Ethics and Virtue

The United States is, as should be evident from the preceding pages, a very heterogeneous nation, its people widely differentiated as to national origin, race, income, style of life, education, power, and religion. Still, most observers of the United States find in all segments of American society an amazing degree of consensus on moral values, amounting in fact to an "American ethos". This has two components. The first is an unusually explicit version of the humane ideals of Western civilization based upon Athenian philosophy, Roman law, and the Judeo-Christian tradition. It is a creed stressing the dignity of man and his inalienable rights of freedom and equality. It was written into the Declaration of Independence, the Preamble of the Constitution, the Bill of Rights; it has been articulated in innumerable sermons, in an untold number of classroom homilies, in almost every major presidential address; it is continually reiterated by politicians, by courts of justice, by editorial writers, and by almost every speaker addressing a voluntary association in America. Millions of immigrants have had to learn it; they are in fact formally examined on it prior to receiving American citizenship. (This prerequisite indeed gives a unique overtone to American citizenship: it is an achievement rather than a birthright. One cannot understand the peculiar force of the emotionally loaded notion, "un-American" in public discussions unless one takes into account the fact that being an "American" in this sense presupposes an adherence to the American creed that is not taken for granted in advance of proof.) The second component in the American ethos is patriotism. The Second World War and the ensuing Cold War have kept patriotism in the forefront of American values. The large veterans’ organizations are its most visible self-appointed guardians, but it really embraces every segment of the nation. Even the smallest town arranges a Fourth of July Parade to reinforce it.

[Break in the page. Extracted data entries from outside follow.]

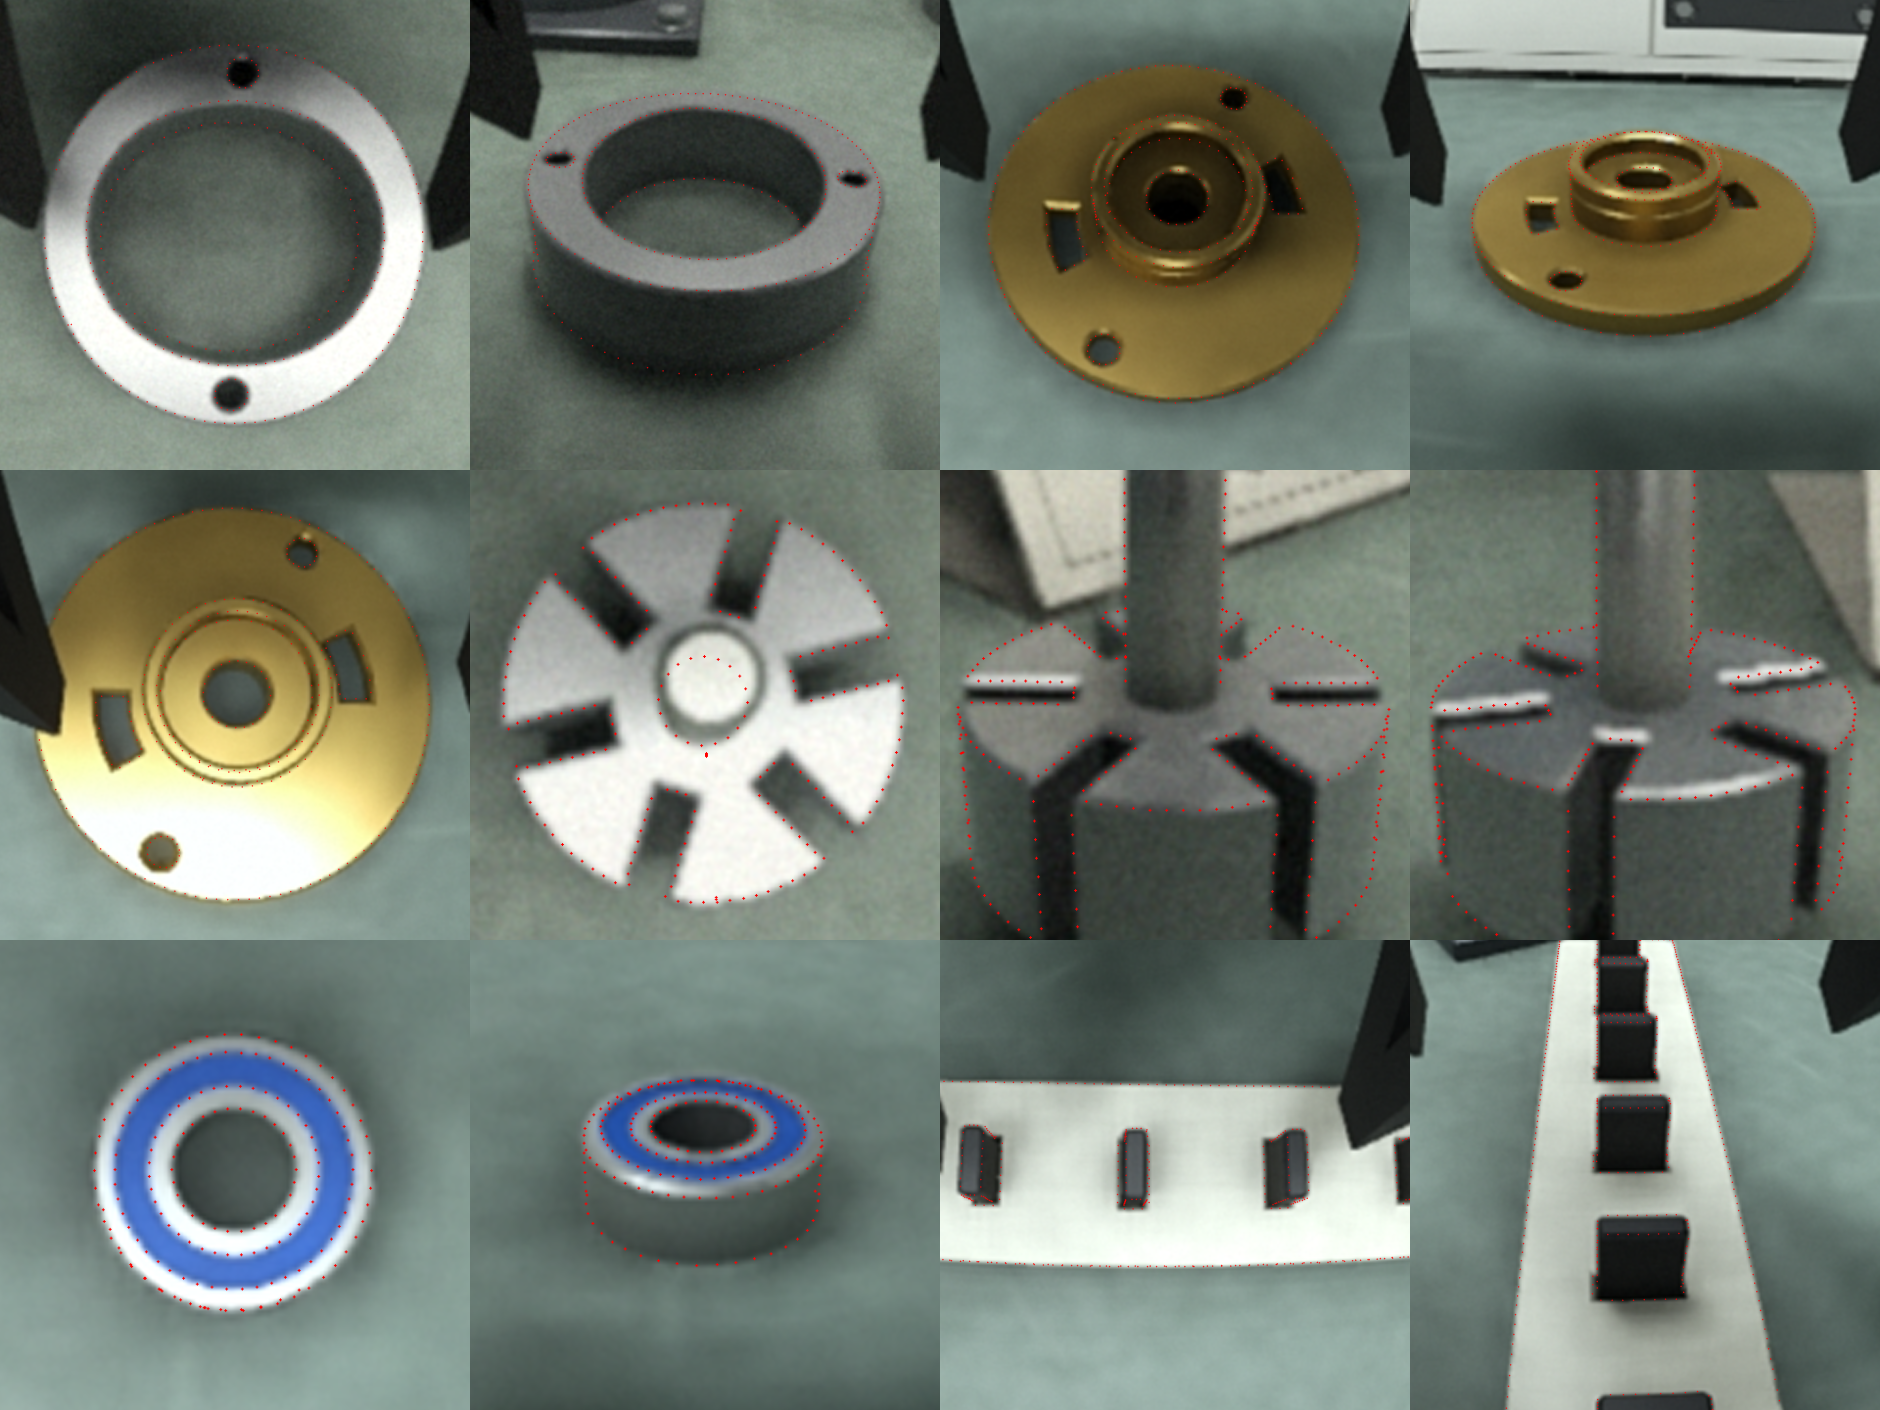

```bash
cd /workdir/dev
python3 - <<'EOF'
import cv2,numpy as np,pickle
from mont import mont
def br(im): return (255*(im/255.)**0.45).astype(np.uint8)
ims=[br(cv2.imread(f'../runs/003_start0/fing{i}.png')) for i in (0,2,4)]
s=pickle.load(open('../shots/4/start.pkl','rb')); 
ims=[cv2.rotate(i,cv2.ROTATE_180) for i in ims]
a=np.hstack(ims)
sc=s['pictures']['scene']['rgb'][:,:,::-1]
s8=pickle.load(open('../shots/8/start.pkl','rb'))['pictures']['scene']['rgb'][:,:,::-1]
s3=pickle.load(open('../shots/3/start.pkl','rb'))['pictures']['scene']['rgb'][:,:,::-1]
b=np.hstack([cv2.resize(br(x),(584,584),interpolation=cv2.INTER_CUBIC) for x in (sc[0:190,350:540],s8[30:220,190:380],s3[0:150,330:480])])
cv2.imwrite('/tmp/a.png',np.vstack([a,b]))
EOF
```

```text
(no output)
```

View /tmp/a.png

We do not have an adequate measure of the extent and intensity of belief in the American creed. One public opinion poll reveals that Americans are more reluctant to give up freedom than material gain.1) Another opinion poll took as its starting point a delicate border territory between the two components of the American ethos, that is, liberty and patriotism. It uses a scale indicating willingness to give the right of free speech to Communists, critics of religion, advocates of nationalization or industry. This scale reveals great variations in tolerance between middle-class and working-class persons, and between well educated and less educated persons. It calls "more tolerant," 66 per cent of the college graduates, 42 per cent of the high school graduates, and 22 per cent of the grammar school graduates.2) A significant fact is that leaders of communities and influential voluntary associations are much more tolerant than the average citizen or rank-and-file member.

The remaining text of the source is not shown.